If the server is "correctly" escaping forward slashes, then no, there's no way to specifically bypass that to insert a single-line comment in JS.
You could try using escaped characters, to see if the backslash-escaping happens before or after URL-decoding. If it happens before URL decoding, use %2f
in the URL to get a slash. Of course, if that works, you can probably just use %22
to get a quotation mark, and forget about slashes / comments entirely.
In general, you have no specific need for a comment there. Instead of focusing on "how can I get a comment?", focus on "how can I make the remaining text not cause a syntax error?". However, most of the options you would normally have are stymied by the escaping of slashes.

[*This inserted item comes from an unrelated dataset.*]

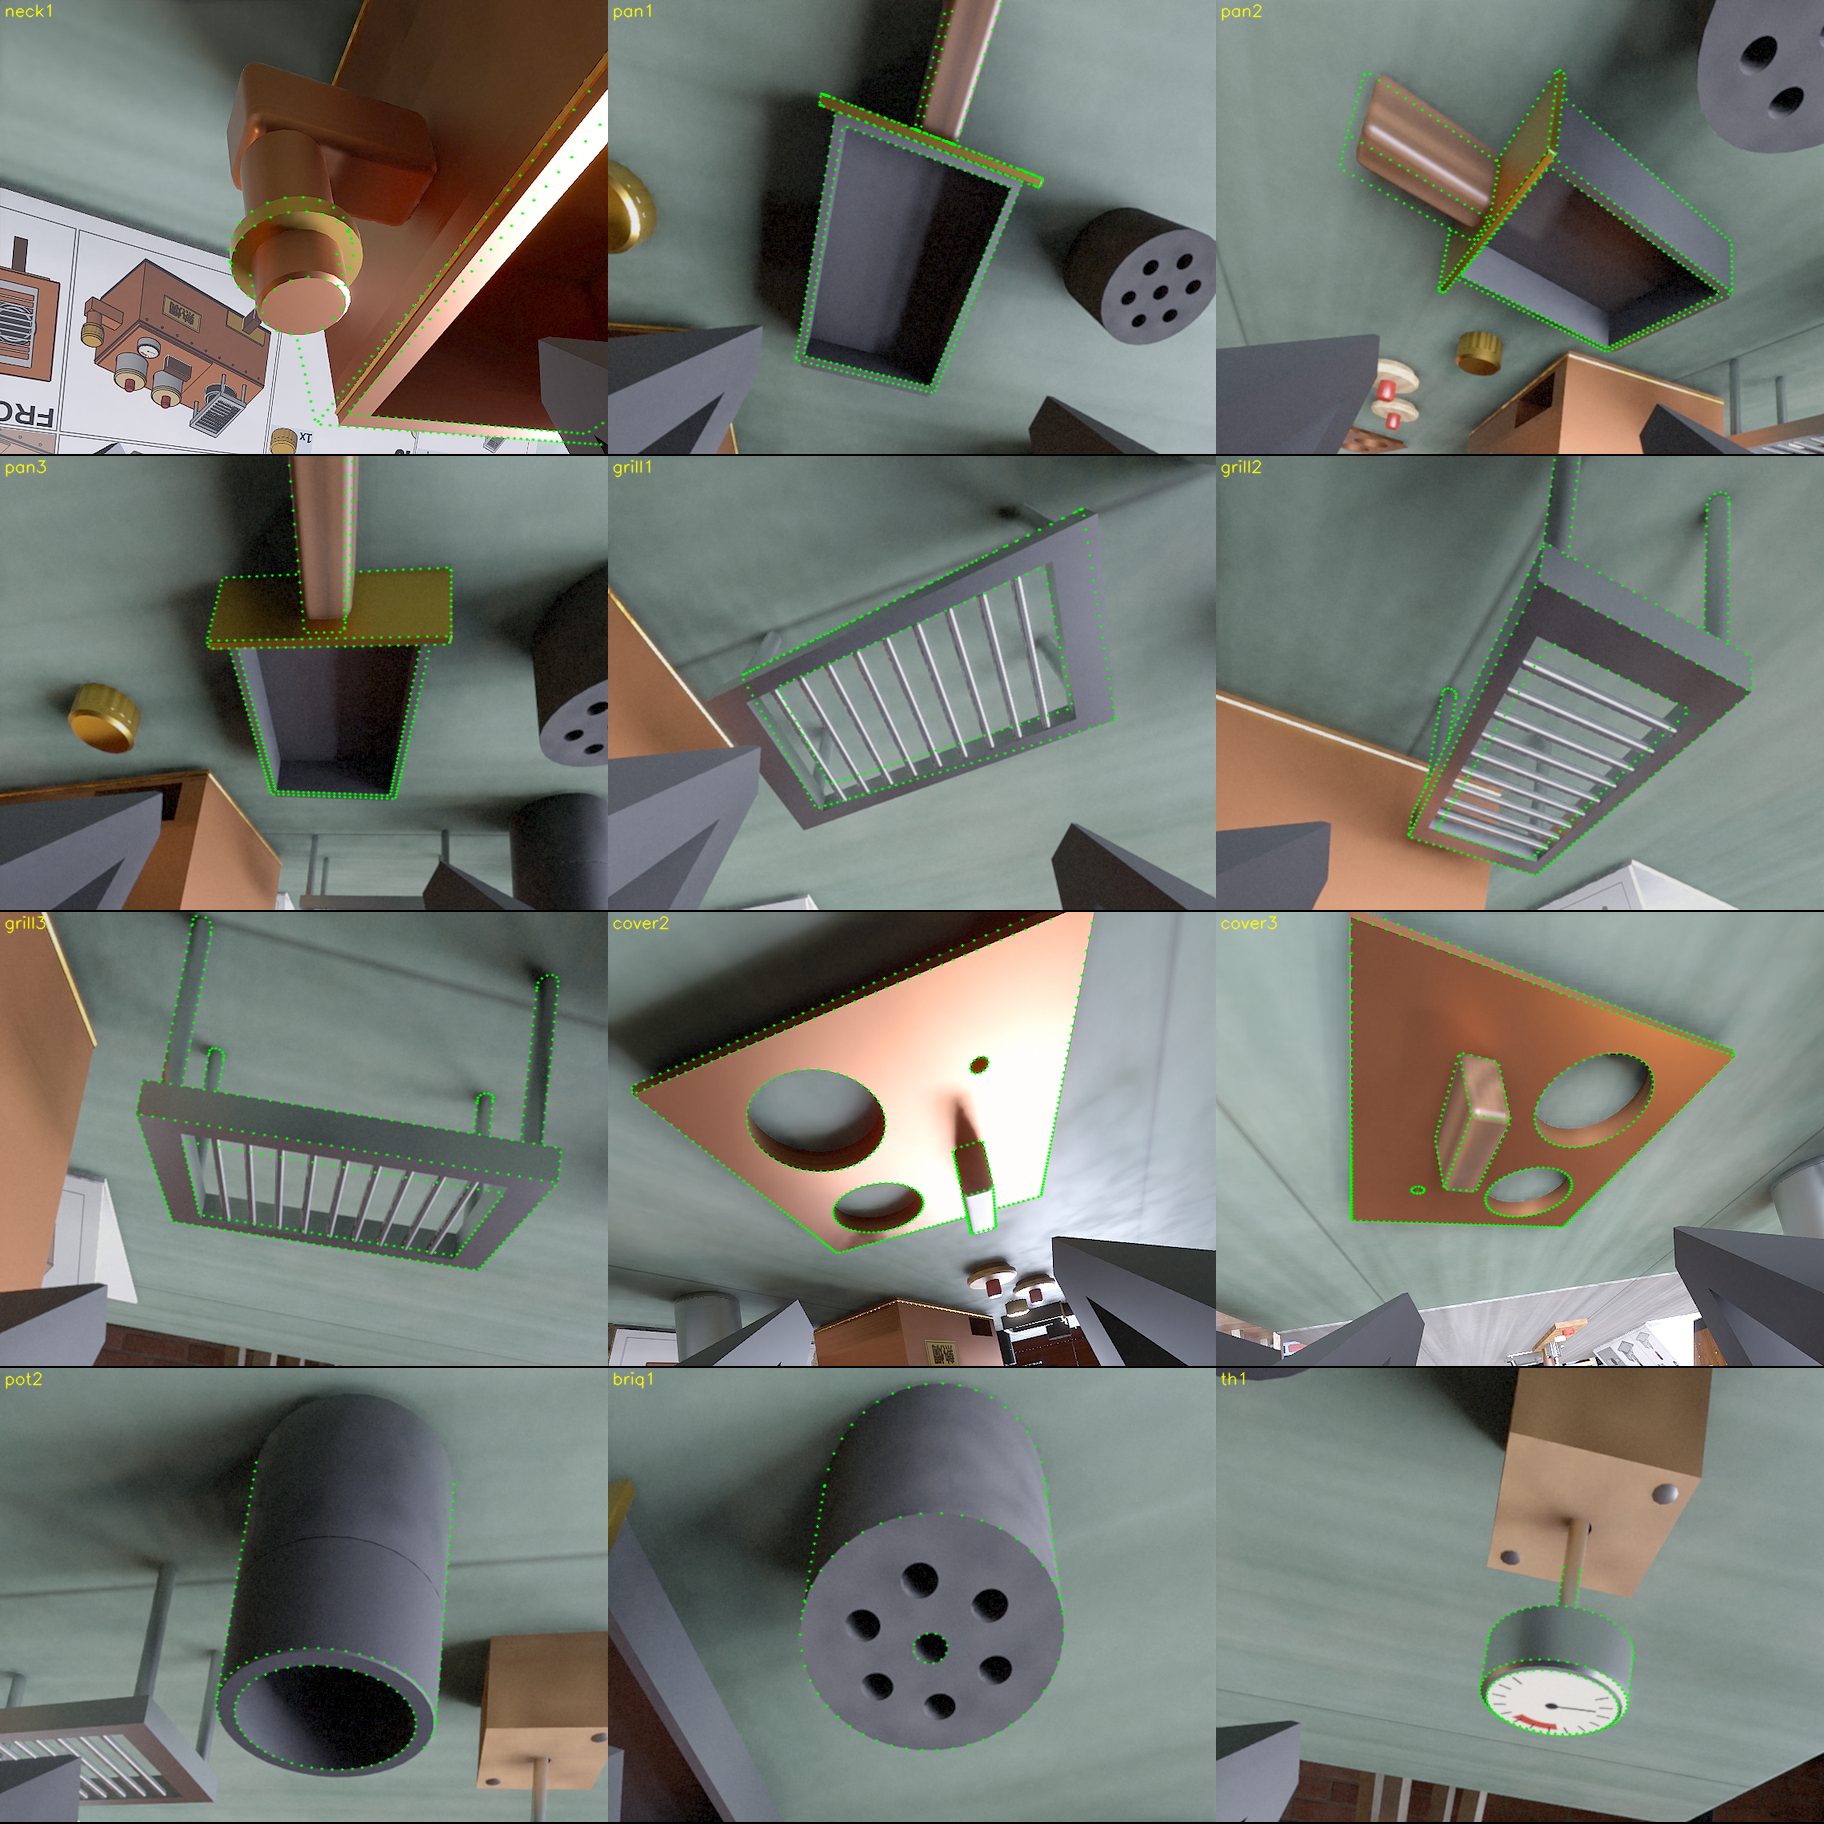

A good option would normally be to close the script block early. If you can inject a simple </script>
into your JS, this will cause everything after it to be interpreted as HTML, not as JS. You could even then start a new script tag if you want. Unfortunately, </script>
contains a /
, and <\/script>
doesn't do the desired thing. Alternatively, if you can start a new string, or whole new block, without causing a syntax error, that works too... but then you have a loose \
or two in your non-string code, and that will also cause an error.
You could also see if there's another injection point further down the page. If you end your injection at the top with `
(a backtick), that starts a multi-line string template until the next backtick is found. If you can inject a second backtick further down the same script block, congratulations, you have converted the entire unwanted remaining characters into a giant string.
Mind you, there is still a vulnerability here worth reporting. Even if the current behavior of browsers regarding what is and isn't a syntax error, and how to handle them, prevents actual execution of an XSS payload today... That's luck, and a dependency on factors outside their control. Essentially, they are depending on undefined behaviors to keep them safe. Any browser that handles such errors slightly differently, or any change to the JS spec that introduces another way to terminate processing of a line, and they're completely vulnerable. At a minimum, they need to correctly escape all JS metacharacters, not just "
and /
(weird ones to pick, honestly; the latter has no meaning inside of a string), so that you can't break out of the string. Ideally, they shouldn't be reflecting user-supplied input into the DOM at all, certainly not into a script block.